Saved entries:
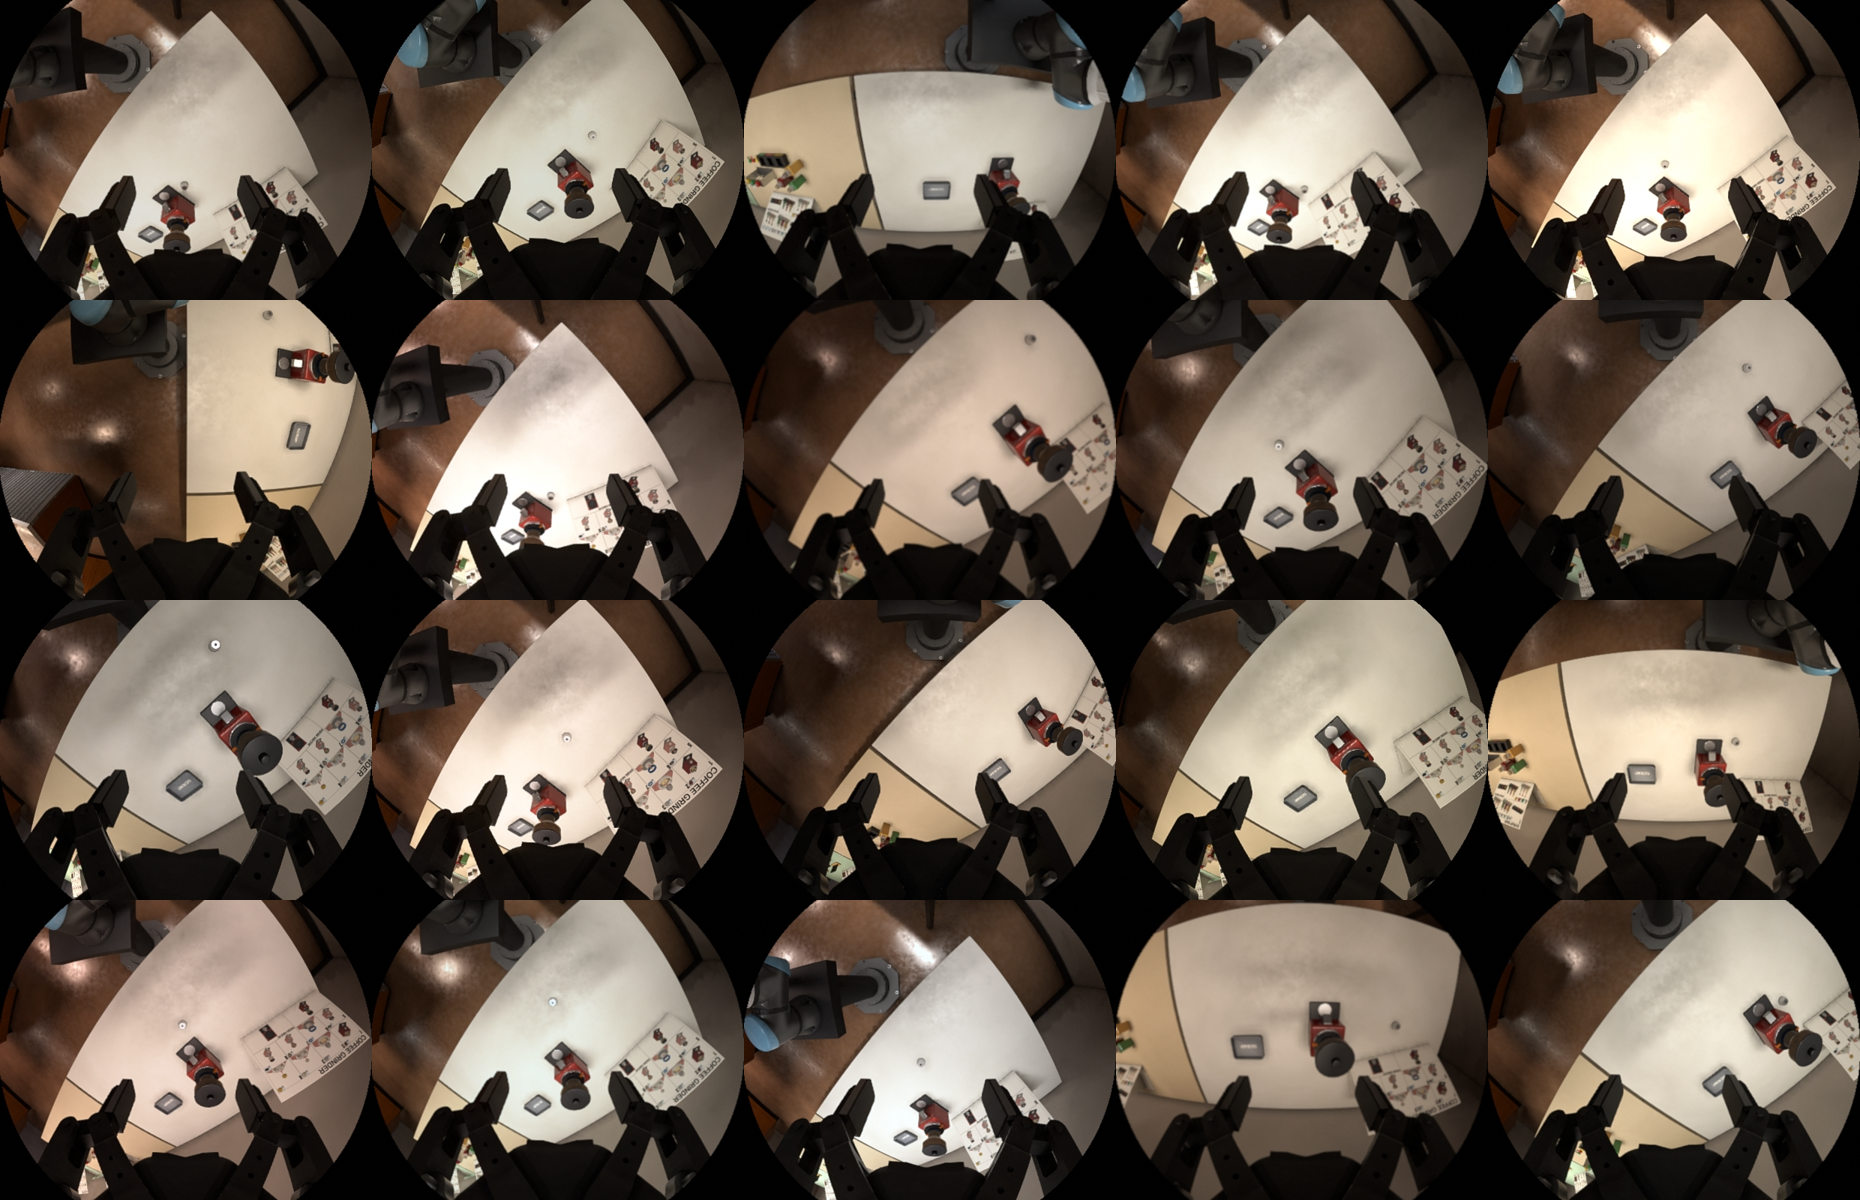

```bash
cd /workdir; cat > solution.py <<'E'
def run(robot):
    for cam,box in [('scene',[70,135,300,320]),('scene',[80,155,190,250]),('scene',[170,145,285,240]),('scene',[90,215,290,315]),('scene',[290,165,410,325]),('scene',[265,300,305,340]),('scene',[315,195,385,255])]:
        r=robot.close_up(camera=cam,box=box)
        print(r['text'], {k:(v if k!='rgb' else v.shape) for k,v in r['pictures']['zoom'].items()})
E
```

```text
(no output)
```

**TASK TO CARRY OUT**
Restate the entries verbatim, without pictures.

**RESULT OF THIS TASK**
```bash
cd /workdir; cat > solution.py <<'E'
def run(robot):
    for cam,box in [('scene',[70,135,300,320]),('scene',[80,155,190,250]),('scene',[170,145,285,240]),('scene',[90,215,290,315]),('scene',[290,165,410,325]),('scene',[265,300,305,340]),('scene',[315,195,385,255])]:
        r=robot.close_up(camera=cam,box=box)
        print(r['text'], {k:(v if k!='rgb' else v.shape) for k,v in r['pictures']['zoom'].items()})
E
```

```text
(no output)
```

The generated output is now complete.